Chilean artist Alonsa Guevara’s upcoming solo exhibition at Anna Zorina Gallery in New York City, titled “Ceremonies,” honors life’s varying stages with renderings of “imaginary rites.” Humans, harvests, and lands are among those celebrated in the exhibition, as a collection of oil paintings on canvas. The show runs Sept. 1 through Oct. 1.
Guevara hails from Rancagua, Chile, where she spent a 7-year stretch of her life in an Ecuadorian tropical forest. This backdrop sparked her love of flora, fauna, light, and colors. A release explains her current exploration of nature’s themes: “In the life-sized Ceremony portraits, unclothed bodies become one with the soil while covered with a mix of fruits, vegetables and flowers as a connection with earthly gifts.

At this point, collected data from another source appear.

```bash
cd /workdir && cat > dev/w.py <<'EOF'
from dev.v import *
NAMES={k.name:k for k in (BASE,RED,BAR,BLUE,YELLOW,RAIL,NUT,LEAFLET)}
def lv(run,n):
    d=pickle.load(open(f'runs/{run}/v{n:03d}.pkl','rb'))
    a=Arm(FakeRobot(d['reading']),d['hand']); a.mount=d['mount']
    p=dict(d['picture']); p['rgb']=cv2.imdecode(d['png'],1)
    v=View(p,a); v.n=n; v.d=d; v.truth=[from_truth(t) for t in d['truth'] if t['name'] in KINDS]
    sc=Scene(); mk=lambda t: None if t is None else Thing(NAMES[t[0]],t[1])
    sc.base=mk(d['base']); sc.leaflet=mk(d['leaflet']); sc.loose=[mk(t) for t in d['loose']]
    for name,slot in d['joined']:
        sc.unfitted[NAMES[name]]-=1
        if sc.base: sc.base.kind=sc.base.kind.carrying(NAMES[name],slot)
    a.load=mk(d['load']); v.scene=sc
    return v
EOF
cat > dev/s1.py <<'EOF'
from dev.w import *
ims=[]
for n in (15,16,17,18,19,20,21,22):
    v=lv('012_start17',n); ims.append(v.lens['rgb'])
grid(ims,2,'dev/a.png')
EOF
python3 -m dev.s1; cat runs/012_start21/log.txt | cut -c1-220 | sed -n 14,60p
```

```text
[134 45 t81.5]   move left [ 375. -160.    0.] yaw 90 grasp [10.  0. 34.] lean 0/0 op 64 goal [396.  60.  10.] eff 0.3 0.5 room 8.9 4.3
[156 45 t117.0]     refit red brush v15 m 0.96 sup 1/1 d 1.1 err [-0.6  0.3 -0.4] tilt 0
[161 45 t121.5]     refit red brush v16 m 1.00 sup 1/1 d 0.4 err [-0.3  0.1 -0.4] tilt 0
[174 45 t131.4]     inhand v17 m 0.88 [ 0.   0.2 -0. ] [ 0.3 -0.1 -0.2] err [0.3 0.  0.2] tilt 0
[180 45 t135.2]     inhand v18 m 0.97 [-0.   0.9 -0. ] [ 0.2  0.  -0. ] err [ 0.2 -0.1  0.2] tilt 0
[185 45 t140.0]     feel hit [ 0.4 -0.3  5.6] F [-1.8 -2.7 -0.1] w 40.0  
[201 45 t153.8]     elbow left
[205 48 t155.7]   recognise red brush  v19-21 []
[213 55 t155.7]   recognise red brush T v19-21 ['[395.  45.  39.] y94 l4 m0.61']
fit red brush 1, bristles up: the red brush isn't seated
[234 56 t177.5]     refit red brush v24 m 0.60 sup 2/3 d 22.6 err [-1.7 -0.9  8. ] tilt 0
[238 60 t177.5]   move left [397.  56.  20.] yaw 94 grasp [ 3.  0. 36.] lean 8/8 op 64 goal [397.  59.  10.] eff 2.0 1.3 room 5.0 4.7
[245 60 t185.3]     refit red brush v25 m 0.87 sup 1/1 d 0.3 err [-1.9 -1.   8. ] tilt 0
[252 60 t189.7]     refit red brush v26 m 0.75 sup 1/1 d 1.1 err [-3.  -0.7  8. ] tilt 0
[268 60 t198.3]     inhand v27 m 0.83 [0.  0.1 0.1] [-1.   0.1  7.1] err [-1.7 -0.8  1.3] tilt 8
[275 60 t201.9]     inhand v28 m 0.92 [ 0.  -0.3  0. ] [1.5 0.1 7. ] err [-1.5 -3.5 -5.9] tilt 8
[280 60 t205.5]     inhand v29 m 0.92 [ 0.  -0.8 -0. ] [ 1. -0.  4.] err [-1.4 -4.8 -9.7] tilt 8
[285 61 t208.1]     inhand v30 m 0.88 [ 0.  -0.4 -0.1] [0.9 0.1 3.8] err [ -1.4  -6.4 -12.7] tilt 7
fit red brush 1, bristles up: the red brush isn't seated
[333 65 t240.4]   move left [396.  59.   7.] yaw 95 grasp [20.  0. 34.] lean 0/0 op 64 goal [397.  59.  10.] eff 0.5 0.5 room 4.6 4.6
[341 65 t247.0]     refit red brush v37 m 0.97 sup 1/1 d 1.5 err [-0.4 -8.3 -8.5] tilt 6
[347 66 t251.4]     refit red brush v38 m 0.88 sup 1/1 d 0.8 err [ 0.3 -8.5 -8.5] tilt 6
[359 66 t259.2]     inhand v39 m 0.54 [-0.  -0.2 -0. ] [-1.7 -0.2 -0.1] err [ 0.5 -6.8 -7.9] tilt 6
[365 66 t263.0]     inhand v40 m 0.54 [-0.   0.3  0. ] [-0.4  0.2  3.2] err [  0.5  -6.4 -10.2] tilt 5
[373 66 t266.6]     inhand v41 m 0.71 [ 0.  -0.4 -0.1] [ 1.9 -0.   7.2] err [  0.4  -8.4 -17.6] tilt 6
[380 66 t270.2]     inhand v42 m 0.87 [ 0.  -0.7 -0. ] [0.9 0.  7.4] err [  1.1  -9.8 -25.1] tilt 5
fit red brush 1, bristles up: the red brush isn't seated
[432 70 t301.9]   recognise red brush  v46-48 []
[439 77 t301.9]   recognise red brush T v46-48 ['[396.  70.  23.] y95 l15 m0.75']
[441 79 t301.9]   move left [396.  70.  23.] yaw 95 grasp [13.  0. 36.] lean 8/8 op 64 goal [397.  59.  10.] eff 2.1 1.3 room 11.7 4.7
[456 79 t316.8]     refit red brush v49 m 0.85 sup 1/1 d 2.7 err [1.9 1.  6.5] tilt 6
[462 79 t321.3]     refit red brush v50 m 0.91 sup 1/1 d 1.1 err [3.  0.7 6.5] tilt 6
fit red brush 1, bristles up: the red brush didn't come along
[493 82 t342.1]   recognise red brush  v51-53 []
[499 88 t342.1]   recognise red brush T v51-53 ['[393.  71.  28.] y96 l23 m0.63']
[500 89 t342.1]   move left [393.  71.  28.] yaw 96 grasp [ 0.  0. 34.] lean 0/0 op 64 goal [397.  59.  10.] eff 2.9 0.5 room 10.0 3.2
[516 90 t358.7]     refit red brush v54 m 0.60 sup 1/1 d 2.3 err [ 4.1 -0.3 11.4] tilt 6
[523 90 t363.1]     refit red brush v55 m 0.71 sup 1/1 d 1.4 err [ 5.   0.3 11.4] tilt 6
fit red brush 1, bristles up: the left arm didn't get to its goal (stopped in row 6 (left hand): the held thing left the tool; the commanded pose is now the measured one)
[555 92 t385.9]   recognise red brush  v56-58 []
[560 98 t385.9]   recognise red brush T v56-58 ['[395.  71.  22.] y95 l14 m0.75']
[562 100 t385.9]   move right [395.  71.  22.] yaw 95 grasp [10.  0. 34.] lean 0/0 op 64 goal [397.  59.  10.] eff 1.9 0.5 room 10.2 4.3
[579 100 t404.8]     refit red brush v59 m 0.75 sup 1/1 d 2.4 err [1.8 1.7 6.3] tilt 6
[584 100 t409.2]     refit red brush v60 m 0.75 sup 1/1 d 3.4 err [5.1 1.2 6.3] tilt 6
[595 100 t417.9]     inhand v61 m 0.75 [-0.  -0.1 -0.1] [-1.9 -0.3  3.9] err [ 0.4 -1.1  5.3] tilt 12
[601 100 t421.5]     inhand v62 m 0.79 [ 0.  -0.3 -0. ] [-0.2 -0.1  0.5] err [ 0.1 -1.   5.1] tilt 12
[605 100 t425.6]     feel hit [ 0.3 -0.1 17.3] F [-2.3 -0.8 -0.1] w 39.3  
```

By incorporating fresh and vibrant, rotten and blemished produce, the work represents the full cycle of life, making fertility and fecundity coexist in a parallel with decay and death.”
The elevated, ominscient viewpoint of the audience is intended to make the viewer a “recipient of the rituals.” It is up to us, as viewers, to both receive and make sense of the rituals created at the hands of Guevara. The style of the paintings also hints at the cyclical nature of art, with visual allusions to the Dutch Golden Age and other eras.